To Fr. Raby, the person is important

By  Fr. Raymond J. De Souza, Catholic Register Special
  • November 27, 2009
{mosimage}The Little World of Fr. Raby, 1980-2007 by Msgr. Tom Raby (Catholic Register Books, 190 pages, $14.99.)

On the matter of Msgr. Thomas J. Raby, I cannot be impartial. At the age of 91, and 64 years ordained, he is the proudest boast of the Kingston presbyterate — the faithful priest who even now, in his infirmity, lives his priesthood as best he can.

For several years I used to proudly introduce myself as the “other priest from Kingston with a newspaper column” in deference to Msgr. Raby’s longstanding presence in these pages. Sadly, after his retirement in 2007, I can no longer say that in honour of the dean of priest-columnists in Canada.

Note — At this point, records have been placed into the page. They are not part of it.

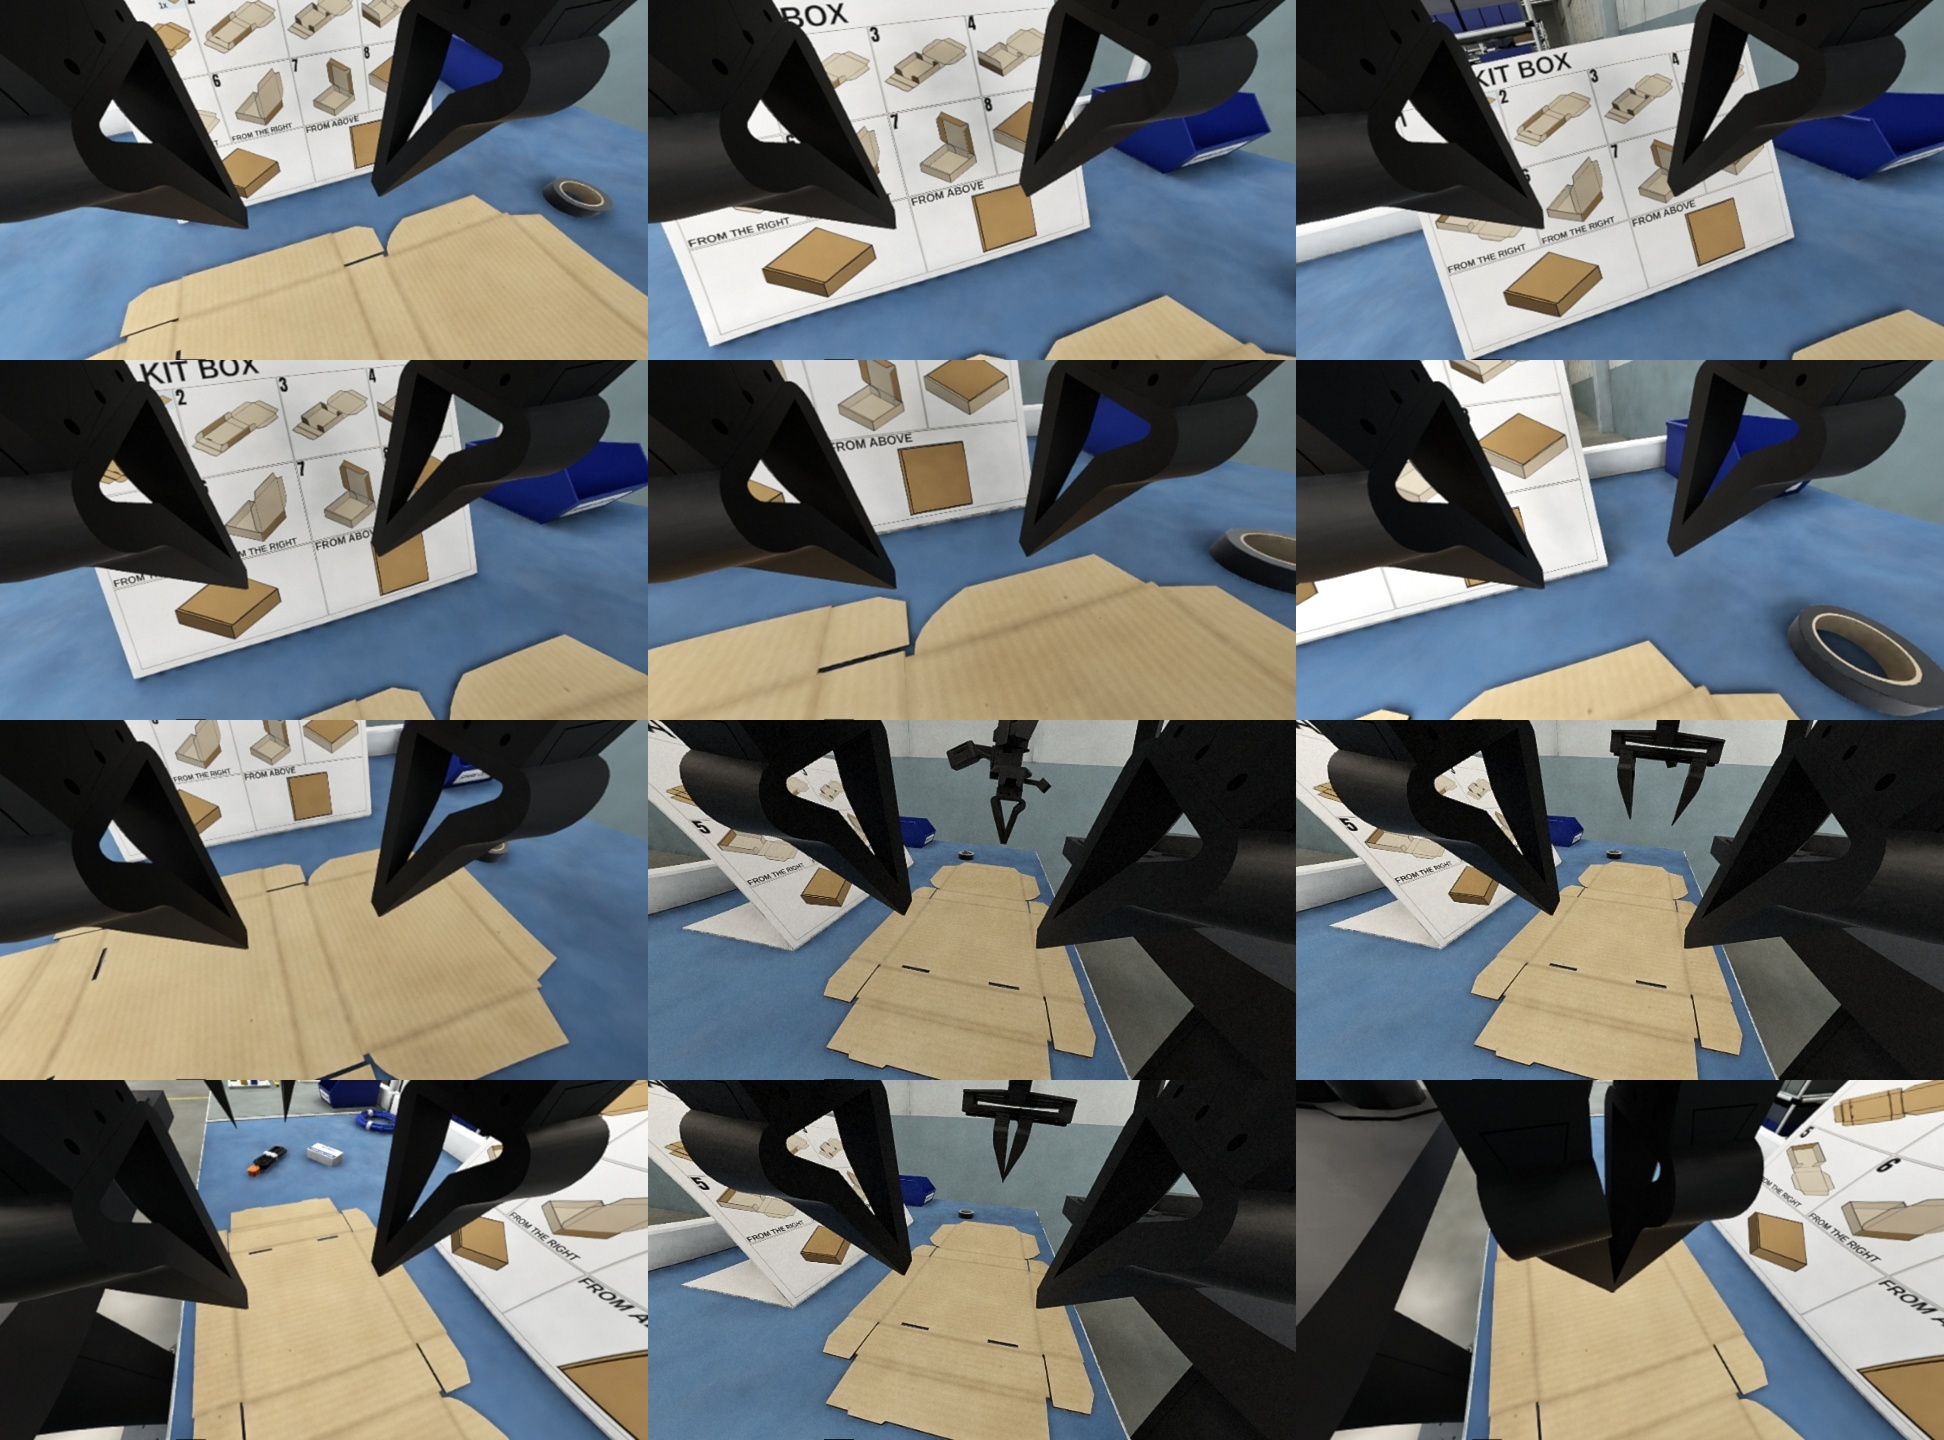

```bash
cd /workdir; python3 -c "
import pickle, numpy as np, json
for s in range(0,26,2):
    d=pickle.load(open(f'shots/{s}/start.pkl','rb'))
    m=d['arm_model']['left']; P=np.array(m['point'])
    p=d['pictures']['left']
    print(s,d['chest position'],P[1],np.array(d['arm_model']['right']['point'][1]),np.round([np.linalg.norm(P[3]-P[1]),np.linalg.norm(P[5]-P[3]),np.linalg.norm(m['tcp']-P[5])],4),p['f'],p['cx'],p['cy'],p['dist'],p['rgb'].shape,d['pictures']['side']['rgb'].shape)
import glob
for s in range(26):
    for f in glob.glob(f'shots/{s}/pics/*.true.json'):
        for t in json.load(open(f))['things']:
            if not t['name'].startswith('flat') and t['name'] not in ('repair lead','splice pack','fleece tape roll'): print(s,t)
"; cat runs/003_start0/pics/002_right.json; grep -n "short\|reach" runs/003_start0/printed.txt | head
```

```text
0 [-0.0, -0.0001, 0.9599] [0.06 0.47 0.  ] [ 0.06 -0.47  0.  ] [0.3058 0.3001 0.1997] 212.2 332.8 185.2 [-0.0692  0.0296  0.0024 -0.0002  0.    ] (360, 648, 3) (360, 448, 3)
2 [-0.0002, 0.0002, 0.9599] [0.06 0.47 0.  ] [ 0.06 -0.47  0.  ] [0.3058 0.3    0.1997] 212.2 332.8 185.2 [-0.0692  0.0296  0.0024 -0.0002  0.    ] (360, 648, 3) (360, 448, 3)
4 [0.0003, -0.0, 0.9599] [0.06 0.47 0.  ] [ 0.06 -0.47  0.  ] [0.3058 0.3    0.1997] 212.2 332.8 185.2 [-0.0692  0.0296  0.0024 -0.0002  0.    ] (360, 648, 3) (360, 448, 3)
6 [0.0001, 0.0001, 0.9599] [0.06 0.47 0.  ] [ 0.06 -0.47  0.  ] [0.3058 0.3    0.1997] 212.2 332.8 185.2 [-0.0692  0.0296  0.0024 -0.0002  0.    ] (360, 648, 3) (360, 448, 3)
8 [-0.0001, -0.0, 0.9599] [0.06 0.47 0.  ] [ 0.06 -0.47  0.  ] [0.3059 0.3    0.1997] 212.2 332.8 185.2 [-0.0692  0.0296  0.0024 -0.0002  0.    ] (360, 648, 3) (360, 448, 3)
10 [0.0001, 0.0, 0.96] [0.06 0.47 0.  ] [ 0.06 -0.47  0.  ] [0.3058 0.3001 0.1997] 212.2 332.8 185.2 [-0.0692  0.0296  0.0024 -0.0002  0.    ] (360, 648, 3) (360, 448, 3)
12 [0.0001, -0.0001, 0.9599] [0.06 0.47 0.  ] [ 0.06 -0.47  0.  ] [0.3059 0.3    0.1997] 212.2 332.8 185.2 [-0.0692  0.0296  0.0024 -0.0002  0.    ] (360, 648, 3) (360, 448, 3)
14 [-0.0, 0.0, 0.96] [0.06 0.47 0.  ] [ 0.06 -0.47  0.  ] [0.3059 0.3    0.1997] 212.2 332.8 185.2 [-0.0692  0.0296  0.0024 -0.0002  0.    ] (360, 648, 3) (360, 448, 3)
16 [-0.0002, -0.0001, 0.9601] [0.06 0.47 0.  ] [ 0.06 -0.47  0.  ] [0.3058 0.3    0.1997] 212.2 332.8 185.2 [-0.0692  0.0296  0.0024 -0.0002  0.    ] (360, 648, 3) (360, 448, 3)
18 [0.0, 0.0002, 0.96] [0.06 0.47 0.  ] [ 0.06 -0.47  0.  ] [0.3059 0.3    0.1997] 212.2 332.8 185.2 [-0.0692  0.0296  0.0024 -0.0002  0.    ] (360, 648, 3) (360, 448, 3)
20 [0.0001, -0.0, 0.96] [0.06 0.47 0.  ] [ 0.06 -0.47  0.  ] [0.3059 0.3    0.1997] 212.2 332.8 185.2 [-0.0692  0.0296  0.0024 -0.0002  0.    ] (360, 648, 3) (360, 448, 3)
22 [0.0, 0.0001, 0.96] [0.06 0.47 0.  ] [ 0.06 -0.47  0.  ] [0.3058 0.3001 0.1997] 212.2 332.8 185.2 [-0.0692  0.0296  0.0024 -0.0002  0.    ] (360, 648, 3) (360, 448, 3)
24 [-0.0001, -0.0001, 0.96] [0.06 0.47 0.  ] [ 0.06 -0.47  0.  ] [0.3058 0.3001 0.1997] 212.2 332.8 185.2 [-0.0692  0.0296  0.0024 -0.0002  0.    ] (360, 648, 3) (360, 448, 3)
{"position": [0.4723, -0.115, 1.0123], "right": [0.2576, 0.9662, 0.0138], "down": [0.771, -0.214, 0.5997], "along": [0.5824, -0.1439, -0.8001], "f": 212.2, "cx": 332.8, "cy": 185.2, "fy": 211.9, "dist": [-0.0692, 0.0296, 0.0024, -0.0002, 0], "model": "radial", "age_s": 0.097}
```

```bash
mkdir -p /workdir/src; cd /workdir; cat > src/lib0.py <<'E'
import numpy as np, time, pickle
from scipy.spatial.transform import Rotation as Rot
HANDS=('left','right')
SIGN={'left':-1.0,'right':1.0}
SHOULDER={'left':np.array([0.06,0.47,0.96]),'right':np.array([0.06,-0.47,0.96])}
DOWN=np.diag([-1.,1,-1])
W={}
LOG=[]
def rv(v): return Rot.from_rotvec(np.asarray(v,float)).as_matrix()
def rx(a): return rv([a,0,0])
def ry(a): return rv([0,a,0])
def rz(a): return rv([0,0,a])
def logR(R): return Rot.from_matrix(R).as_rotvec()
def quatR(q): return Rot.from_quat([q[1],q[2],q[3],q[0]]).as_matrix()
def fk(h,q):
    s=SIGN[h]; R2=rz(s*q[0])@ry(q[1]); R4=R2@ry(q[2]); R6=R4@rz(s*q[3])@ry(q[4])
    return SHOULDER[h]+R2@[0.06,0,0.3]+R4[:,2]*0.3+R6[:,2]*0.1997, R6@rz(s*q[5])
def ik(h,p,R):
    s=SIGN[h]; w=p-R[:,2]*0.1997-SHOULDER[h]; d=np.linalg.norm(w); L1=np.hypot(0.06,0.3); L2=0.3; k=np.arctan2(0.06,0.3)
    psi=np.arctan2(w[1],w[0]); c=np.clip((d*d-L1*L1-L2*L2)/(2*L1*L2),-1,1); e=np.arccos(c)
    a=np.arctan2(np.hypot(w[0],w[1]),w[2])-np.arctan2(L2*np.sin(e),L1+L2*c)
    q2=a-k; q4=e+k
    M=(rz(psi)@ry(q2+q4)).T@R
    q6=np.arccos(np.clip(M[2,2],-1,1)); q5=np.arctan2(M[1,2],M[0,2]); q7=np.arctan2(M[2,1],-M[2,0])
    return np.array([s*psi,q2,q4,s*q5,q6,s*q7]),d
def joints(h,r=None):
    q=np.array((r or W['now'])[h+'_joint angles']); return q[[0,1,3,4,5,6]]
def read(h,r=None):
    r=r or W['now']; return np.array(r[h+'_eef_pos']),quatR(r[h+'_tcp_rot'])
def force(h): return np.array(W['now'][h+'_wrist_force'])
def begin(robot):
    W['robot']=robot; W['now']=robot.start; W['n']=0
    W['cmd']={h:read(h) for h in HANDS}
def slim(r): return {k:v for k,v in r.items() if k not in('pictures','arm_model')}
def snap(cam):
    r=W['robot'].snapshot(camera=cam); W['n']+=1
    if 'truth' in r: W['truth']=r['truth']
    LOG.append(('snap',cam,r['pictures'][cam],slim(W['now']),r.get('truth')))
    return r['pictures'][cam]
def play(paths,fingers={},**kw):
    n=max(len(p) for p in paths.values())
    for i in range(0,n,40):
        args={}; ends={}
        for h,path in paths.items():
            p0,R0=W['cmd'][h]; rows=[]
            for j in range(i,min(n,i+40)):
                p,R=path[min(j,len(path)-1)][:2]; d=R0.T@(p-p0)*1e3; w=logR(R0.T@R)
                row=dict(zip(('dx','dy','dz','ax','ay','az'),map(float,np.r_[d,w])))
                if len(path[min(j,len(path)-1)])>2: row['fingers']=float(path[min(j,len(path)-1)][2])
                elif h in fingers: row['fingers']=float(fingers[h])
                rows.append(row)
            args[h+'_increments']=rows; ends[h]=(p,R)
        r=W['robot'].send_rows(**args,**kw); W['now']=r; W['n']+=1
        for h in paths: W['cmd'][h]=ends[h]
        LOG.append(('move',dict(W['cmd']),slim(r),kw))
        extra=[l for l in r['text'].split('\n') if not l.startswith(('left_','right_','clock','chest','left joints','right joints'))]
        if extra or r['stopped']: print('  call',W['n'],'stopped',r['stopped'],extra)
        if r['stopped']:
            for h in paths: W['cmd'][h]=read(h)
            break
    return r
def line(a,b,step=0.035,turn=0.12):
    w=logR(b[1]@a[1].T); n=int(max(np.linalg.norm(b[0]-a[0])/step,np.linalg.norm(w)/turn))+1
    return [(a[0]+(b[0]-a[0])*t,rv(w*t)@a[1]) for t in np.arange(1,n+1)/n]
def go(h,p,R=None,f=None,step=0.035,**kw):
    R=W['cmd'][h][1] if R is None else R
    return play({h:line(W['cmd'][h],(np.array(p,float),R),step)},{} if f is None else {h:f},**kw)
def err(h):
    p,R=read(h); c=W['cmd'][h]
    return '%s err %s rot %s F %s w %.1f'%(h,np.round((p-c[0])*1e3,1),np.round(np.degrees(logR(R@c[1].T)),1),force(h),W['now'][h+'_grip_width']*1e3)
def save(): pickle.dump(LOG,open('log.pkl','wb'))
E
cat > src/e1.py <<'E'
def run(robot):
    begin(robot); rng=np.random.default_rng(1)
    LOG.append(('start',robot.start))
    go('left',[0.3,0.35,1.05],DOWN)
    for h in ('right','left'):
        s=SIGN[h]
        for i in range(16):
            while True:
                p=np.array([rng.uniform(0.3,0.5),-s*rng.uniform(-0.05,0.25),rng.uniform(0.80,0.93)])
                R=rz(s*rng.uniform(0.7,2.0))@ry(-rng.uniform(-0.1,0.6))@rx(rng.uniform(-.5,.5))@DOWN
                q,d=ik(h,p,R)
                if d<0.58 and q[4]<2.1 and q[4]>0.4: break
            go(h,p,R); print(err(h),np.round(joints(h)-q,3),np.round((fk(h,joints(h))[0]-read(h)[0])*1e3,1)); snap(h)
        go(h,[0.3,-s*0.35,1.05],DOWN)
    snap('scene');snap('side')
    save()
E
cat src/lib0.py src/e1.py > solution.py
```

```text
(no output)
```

So even if The Little World of Fr. Raby 1980-2007, recently published by The Catholic Register, were a complete waste of time, I would not tell you. Happily for me and the eighth commandment, this latest collection of Msgr. Raby’s columns is quite the contrary — a delight and a treasure. Indeed, the book is best read when you have some time at hand, as a typical Raby column is a story well told by a master storyteller. The reader feels he ought to be sitting by the fire, cup of hot chocolate in hand.

In the news business, there is nothing older than yesterday’s news. So collections of newspaper columns, written with an eye to timely events, are a challenging editorial venture. In the case of The Little World, editor Mickey Conlon had three things working in his favour.

First, he had more than 25 years worth of columns from which to select, meaning he only had to find a few gems per year. And Msgr. Raby produced gems far more often than that. To be sure, not all the columns dealt with newsworthy events, such as making omelettes out of frozen eggs or dealing with the creative mendicants who appeared at the rectory door.

Second, in his tales about life with his friends, Bishop Bob Clune and Fr. Norb Gignac, his faithful housekeeper Carmel, his parishioners and fellow priests, Msgr. Raby was never concerned with what was happening as much as who was doing it. The Little World column was filled with colourful characters, illustrating a practical application of the Christian principle that people are more important than things and being is more important than doing. The Little World evokes a time when there was more time for people, for dropping in on neighbours and taking a walk to visit the sick.

Indeed, many young priests today would hardly recognize the priestly world sketched by Msgr. Raby, full of weekly get-togethers, common meals, golf outings, annual holidays and summer at the cottage with his fellow priests. Upon my own ordination, Msgr. Raby wrote me a simple card: “Welcome to the greatest fraternity in the world!”

It used to be that way. In today’s frazzled and frenetic priesthood, some of Msgr. Raby’s wisdom about the priestly life is welcome. My first pastor, himself ordained in the 1950s, used to wistfully remark, “The priesthood used to be fun.” The Little World explains why that was the case.

Third, Msgr. Raby’s columns hold up because they are animated by a deeply Catholic outlook. With a real sacramental intuition about the ordinary things of daily life, Msgr. Raby was always able to see Providence at work. The life of virtue, the spirit of sacrifice, the possibility of conversion, the nobility of suffering, the hidden traces of grace — all this animated The Little World, which is why it was never cramped in there, but spacious enough for all of God’s wonders. The real protagonist of The Little World was the one who chose to be born in the little town — not Gananoque, Msgr. Raby’s home, but Bethlehem.

It would be a mistake, though, to think of Msgr. Raby’s writings as only the musings of a kindly grandfather, an old man with a big smile and no teeth. This collection also includes Msgr. Raby in battle dress, denouncing Jean Chretien for arrogance in regard to his attacks on Catholic education and many others for their hostility to life, innocent and precious, in the womb.

Most readers will have a favourite column. Mine is the one about the Leung family at Good Thief parish in Kingston. The parents, Hok-Lin and Laura, had their four boys at Mass every Sunday, and when sports conflicted, the coaches were told that Mass came first. The son featured in the column, Fok-Shuen, grew up into fine young Catholic man, gifted in both academics and music. Music he composed was sung at my ordination Mass and at my first Mass. Together with Msgr. Raby, I was at his wedding a few years ago. It is, truly, a little world.

(De Souza, a priest of the Kingston archdiocese, writes a column for the National Post.)